Lettre à Cédric
Ce matin du dimanche 4 décembre, la vie de Cédric Vigneron s’est arrêtée, victime d’un accident de la route.
Je prends la plume pour t’écrire ce que nous n’avons pas eu le temps de nous dire, parti bien trop tôt, il te restait tant de choses à accomplir et concrétiser.
Tu es entré par la petite porte dans le syndicalisme chez JA en t’inscrivant à notre concours de labour. Le ton était donné dès la première année, après quelques boulons et baguettes de soudure, ta charrue se voyait dotée de tous les artifices nécessaires à un travail de qualité.
Puis de manifestations en réunions, tu t’es rapproché du conseil d’administration puis du bureau pour finalement être nommé secrétaire général des jeunes agriculteurs de Charente Maritime.
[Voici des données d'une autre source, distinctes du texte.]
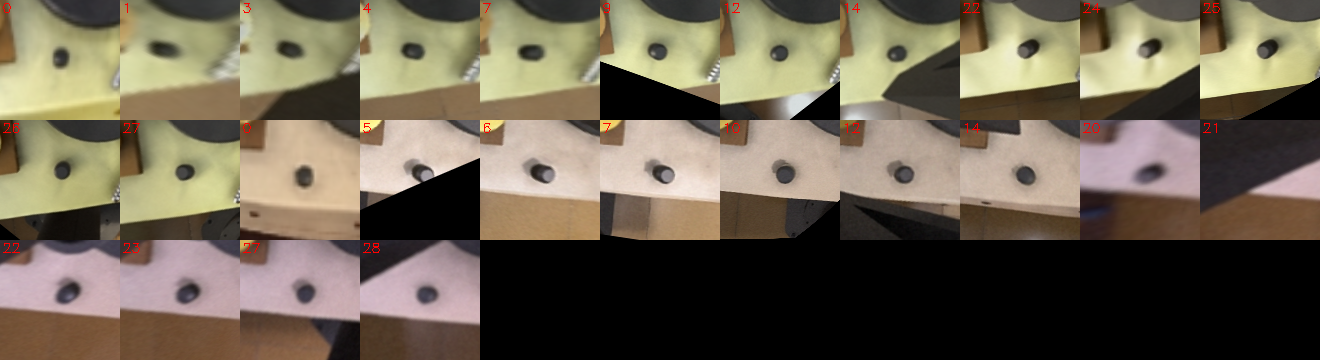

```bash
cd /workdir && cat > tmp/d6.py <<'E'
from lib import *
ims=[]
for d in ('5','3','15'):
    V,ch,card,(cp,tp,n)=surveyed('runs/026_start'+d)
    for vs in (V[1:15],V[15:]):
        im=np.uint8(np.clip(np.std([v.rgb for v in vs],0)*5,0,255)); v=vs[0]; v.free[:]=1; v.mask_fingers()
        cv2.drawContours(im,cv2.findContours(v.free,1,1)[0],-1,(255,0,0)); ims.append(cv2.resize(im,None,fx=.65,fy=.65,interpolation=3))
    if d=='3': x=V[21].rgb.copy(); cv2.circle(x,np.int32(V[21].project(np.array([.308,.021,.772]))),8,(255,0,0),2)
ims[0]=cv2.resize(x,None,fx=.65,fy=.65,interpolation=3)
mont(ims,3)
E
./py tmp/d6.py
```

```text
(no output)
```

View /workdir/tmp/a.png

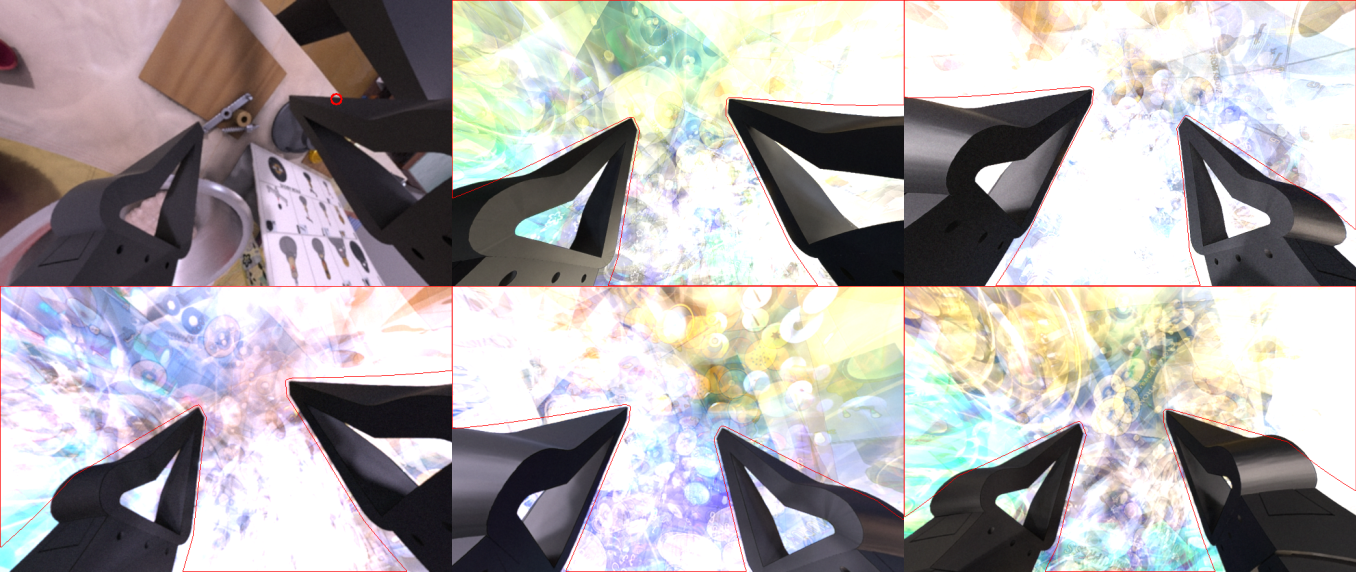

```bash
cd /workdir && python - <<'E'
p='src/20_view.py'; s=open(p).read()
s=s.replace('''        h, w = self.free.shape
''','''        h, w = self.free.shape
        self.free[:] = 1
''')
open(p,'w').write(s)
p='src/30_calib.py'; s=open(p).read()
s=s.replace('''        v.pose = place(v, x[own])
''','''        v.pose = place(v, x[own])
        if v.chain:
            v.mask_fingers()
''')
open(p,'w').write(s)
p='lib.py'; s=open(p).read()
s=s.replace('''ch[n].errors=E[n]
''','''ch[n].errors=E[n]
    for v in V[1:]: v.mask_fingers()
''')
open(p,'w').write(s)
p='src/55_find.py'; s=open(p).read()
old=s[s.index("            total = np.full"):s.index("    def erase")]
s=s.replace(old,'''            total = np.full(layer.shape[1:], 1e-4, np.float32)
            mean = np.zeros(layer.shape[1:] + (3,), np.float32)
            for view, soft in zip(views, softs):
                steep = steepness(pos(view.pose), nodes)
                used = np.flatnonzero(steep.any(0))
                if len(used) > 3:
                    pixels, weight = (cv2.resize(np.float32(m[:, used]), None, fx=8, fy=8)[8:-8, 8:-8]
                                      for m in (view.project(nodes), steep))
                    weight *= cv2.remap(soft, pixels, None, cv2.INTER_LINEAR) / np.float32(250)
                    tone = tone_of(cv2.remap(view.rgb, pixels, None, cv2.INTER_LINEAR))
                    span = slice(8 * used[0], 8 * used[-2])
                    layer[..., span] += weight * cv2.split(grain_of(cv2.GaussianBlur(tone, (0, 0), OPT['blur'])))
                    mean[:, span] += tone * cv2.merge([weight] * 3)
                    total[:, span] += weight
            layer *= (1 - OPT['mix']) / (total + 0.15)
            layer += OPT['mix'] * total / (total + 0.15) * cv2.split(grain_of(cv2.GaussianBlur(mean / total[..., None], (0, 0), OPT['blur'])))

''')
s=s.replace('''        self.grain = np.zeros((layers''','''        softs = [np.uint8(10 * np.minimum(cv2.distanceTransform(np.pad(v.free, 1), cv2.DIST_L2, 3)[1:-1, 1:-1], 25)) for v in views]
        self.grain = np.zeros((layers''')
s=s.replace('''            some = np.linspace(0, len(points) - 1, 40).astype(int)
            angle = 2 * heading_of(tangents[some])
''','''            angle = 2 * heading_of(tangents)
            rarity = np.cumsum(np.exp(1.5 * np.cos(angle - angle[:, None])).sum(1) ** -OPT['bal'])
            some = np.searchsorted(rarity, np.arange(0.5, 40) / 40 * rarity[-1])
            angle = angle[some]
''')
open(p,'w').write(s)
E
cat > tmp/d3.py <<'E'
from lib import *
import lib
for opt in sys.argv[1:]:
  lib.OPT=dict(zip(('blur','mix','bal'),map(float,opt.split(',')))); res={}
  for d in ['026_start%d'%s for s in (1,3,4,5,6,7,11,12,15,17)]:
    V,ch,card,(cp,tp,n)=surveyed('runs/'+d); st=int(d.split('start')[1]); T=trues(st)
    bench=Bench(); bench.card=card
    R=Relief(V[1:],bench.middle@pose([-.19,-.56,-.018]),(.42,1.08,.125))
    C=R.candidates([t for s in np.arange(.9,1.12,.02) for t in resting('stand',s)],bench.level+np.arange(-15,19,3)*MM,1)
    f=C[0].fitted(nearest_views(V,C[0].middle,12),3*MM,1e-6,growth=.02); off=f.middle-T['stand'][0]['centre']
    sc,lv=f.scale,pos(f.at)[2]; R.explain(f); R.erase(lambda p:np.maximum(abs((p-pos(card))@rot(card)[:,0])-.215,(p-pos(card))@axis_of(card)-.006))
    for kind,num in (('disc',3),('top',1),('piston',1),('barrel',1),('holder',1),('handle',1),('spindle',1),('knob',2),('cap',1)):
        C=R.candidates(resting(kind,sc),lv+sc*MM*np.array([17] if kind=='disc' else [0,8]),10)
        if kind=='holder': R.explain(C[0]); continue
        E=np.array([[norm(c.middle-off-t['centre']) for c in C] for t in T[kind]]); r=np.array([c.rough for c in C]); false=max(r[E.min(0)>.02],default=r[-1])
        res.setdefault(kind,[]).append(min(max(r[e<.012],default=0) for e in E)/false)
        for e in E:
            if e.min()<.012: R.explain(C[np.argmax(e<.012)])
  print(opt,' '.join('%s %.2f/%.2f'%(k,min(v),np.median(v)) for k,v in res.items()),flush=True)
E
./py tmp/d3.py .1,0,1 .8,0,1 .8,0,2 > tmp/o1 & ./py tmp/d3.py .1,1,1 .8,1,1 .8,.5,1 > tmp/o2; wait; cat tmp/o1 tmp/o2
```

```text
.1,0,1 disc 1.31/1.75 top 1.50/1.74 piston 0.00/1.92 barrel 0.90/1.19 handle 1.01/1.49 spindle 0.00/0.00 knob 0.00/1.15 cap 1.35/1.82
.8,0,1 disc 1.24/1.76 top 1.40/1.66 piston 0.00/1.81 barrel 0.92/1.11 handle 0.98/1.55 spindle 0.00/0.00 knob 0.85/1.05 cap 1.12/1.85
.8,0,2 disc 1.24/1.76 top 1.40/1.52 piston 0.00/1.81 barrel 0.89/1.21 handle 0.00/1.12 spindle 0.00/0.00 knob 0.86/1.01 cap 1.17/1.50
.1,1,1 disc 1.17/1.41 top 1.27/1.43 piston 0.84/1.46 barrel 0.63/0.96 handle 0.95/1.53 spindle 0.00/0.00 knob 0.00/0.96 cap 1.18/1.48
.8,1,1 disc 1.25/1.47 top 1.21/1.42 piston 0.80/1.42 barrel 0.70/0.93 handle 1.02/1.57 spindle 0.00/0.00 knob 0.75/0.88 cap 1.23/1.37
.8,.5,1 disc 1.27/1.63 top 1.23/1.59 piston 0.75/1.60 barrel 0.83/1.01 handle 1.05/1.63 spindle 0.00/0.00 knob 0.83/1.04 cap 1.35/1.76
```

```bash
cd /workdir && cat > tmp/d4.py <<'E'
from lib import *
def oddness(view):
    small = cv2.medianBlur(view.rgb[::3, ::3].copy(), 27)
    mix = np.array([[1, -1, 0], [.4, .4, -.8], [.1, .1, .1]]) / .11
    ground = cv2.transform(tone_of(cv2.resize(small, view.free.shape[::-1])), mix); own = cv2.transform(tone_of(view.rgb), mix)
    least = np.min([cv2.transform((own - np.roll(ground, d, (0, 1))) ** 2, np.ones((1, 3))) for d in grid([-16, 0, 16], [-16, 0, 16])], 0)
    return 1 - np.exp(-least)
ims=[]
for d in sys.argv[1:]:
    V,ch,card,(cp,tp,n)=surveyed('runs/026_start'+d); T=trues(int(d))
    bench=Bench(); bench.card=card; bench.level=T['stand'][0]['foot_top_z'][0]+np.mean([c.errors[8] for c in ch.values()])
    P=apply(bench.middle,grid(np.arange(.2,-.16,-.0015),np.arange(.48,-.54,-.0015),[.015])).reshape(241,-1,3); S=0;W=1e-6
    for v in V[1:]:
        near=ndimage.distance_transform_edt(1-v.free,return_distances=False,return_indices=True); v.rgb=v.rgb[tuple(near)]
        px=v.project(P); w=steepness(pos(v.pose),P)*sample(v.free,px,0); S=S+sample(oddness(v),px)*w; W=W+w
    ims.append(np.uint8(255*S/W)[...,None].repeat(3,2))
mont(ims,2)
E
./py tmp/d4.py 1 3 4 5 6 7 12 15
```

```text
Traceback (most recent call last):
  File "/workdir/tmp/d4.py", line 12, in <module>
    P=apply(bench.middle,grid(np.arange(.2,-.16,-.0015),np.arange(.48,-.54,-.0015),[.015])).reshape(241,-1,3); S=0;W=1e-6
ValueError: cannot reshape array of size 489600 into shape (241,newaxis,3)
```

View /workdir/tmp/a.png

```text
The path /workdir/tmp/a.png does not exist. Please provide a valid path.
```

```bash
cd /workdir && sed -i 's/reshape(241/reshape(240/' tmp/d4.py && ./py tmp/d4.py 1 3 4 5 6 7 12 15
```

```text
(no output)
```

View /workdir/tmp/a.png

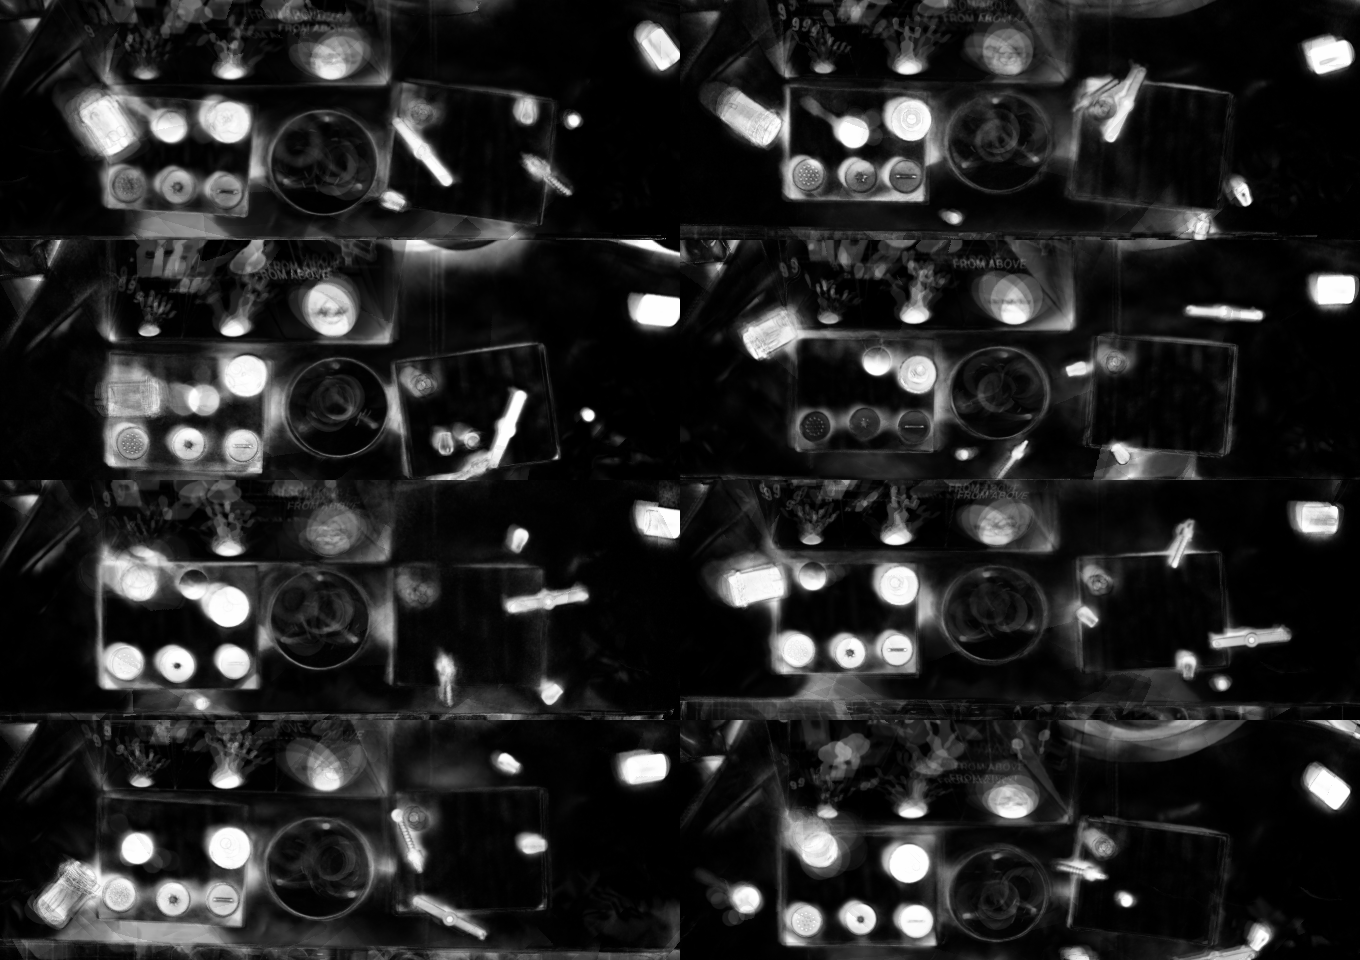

A croire que la tâche n’était pas assez difficile puisque tu t’associais dans le même temps pour réaliser ton rêve : devenir entrepreneur.
On aurait pu croire qu’à vouloir tout faire, on ne fait rien de bien. Mais c’était mal te connaître. Tu menais de front tes deux responsabilités, sans en délaisser aucune.
Travailleur acharné et perfectionniste, tu nous impressionnais davantage chaque jour en réussissant à développer de manière fulgurante ton entreprise avec ton associé, tout en suivant avec ferveur les dossiers syndicaux. Téléphone toujours collé à ton oreille. Défenseur du plus petit intérêt particulier, en étant à l’écoute des adhérents, jusqu’à la gestion de grosses crises nationales comme le blocage du pont de l’ile d’Oléron. Nous gardons tous en tête l’image où tu dominais la manifestation du haut d’une remorque de palettes ou encore celle où assis en tailleur au milieu de la route, tu empêchais les voitures d’avancer. Ces actes sont le reflet de ta détermination penchant parfois vers l’obstination, t’attirant occasionnellement quelques foudres. Mais quel plaisir d’avoir un meneur avec des convictions saines donnant une vraie identité à notre syndicat.
JA porte bien sa réputation d’école de responsables. Tu as appris à nos côtés à prendre la parole en public. D’abord la voix tremblotante comme nous tous à nos débuts, mais sans jamais aucune hésitation. Soit avec l’aide de quelques lignes griffonnées sur un brouillon. Juste avant une intervention. Soit avec un discours rédigé, jusque tard dans la nuit, après une longue journée de travail. Le sommeil étant pour toi une perte de temps ! Le résultat était le même : une prise de parole vindicative et cinglante toujours pertinente.
Je garde un souvenir tout particulier du recrutement de Juliette, notre animatrice. Nous avions passé des heures à discuter ensemble les candidatures pour être sûr de choisir la bonne personne. Tu l’avais même rappelée en étant au volant de ton élagueuse parce que : «comme ça, on verra bien si on se comprend !». Elle n’avait pourtant pas compris la moitié de ce que tu lui avais dit ; mais c’est elle qui prenait le poste quelque temps après !
Puis la complicité professionnelle s’est transformée en complicité affective, puisque Juliette est devenue ta petite amie, quelque temps après avoir cédé ta place de secrétaire général. A ce moment-là, nous avons dû continuer avec un élément fort de notre syndicat en moins, mais avec le sentiment de t’avoir libéré d’une responsabilité qui aurait pu devenir préjudiciable à ton entreprise.
Tes collègues et amis des Jeunes Agriculteurs se joignent à moi pour te remercier de ton engagement qui a permis à notre syndicat de continuer d’avancer.
J’ai passé une journée à écrire cette lettre par petits bouts, une journée à me remémorer tous ces moments, une journée sans arriver à croire qu’il faut maintenant parler de toi au passé. Cette journée est terminée, elle laisse place à l’avenir qui se construira sans oublier tes éclats de rires communicatifs et ta convivialité.
On dit souvent que le monde continue de tourner malgré la perte d’un proche. Et c’est vrai, mais crois-moi, notre monde a bien ralenti avec la perte du moteur que tu étais pour nous.
Repose en paix, nos pensées vont à ta famille, à Juliette et à ton associé, Pierre Baptiste.